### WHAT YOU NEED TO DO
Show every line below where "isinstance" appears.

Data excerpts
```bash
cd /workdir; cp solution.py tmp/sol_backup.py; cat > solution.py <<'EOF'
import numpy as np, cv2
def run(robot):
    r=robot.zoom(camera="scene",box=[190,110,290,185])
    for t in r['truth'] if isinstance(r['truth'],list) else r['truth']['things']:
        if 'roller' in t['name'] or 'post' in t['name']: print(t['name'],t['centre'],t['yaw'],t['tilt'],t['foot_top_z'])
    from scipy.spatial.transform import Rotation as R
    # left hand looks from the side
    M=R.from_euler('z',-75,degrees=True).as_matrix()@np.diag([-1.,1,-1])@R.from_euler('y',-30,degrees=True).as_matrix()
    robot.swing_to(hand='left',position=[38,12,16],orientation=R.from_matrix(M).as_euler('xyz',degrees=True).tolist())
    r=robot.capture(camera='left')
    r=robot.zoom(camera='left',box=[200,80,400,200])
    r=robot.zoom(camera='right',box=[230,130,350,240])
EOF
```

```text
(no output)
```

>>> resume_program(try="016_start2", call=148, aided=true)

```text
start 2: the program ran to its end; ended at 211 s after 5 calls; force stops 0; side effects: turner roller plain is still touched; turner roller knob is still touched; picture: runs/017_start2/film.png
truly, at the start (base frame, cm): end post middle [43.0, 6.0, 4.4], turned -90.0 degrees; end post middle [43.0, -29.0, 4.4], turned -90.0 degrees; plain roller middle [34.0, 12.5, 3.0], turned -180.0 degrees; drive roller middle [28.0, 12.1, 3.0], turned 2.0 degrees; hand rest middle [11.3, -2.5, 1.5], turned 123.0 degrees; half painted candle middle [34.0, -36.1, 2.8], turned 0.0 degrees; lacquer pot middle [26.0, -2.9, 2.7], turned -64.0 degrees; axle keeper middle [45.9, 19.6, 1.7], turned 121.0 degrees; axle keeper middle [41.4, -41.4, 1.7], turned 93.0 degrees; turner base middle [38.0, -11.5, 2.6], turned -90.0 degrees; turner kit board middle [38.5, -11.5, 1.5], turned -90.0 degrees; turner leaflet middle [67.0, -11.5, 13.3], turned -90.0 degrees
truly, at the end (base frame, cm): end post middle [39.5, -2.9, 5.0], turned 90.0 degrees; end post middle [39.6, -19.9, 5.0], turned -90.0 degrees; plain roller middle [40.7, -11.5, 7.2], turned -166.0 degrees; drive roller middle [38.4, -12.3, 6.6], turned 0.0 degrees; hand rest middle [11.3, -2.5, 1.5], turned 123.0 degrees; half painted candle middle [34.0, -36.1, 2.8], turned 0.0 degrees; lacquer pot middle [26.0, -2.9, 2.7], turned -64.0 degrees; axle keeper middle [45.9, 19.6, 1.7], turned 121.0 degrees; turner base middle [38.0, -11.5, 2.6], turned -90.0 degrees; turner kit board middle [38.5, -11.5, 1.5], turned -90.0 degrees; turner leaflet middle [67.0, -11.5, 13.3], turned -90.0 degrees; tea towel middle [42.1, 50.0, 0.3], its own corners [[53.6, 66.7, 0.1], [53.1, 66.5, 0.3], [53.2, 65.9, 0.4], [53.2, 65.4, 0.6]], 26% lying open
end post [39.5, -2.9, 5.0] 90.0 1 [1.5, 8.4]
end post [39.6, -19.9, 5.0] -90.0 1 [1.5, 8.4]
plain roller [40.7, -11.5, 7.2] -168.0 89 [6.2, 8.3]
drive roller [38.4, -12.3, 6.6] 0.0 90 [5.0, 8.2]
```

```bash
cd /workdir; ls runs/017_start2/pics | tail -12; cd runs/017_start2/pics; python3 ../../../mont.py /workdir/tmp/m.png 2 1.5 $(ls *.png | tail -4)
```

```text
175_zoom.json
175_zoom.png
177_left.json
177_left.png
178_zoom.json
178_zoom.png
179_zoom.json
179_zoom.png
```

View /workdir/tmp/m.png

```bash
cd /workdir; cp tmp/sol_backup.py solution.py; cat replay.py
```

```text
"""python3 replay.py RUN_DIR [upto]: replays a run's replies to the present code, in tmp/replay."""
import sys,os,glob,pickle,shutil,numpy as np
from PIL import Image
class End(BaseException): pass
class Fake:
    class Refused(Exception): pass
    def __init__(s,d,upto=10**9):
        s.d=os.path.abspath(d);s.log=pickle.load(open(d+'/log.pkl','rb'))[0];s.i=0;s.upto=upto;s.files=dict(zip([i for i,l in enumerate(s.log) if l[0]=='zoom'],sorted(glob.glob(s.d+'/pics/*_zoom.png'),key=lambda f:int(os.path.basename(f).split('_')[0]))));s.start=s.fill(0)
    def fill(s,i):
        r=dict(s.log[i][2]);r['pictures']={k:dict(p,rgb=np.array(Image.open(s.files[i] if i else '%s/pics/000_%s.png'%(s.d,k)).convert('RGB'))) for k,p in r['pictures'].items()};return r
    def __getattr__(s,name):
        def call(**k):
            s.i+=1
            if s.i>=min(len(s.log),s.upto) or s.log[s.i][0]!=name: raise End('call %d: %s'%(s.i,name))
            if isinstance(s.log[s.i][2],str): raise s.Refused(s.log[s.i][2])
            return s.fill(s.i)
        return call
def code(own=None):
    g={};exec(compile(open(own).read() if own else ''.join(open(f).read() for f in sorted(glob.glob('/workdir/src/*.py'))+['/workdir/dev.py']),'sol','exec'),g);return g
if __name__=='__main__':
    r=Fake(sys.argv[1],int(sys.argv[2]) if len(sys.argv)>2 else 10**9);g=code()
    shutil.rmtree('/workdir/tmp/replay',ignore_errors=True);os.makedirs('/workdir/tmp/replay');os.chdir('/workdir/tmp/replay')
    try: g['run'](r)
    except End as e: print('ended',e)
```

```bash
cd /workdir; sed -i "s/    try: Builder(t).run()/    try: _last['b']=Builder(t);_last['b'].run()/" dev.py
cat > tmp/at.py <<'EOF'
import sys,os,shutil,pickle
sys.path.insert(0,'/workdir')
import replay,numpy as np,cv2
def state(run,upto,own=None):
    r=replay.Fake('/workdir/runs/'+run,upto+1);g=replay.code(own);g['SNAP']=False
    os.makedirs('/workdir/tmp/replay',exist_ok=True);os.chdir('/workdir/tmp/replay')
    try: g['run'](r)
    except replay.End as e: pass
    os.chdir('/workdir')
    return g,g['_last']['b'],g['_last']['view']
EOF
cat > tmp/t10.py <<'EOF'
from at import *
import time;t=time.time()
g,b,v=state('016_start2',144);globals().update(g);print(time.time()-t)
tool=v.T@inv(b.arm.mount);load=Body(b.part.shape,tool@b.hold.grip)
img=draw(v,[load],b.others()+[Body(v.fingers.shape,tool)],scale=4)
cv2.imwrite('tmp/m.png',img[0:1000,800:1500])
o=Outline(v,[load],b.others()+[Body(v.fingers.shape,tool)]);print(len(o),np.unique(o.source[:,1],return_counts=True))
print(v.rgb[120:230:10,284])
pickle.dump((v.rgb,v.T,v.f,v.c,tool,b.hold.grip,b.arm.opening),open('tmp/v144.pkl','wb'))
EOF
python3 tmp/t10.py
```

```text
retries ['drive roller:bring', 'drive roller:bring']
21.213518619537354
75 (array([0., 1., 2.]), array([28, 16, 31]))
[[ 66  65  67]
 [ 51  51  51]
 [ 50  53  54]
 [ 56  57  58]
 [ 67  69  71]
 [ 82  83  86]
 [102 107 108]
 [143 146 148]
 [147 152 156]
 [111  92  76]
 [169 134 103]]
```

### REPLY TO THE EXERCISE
    for t in r['truth'] if isinstance(r['truth'],list) else r['truth']['things']:
            if isinstance(s.log[s.i][2],str): raise s.Refused(s.log[s.i][2])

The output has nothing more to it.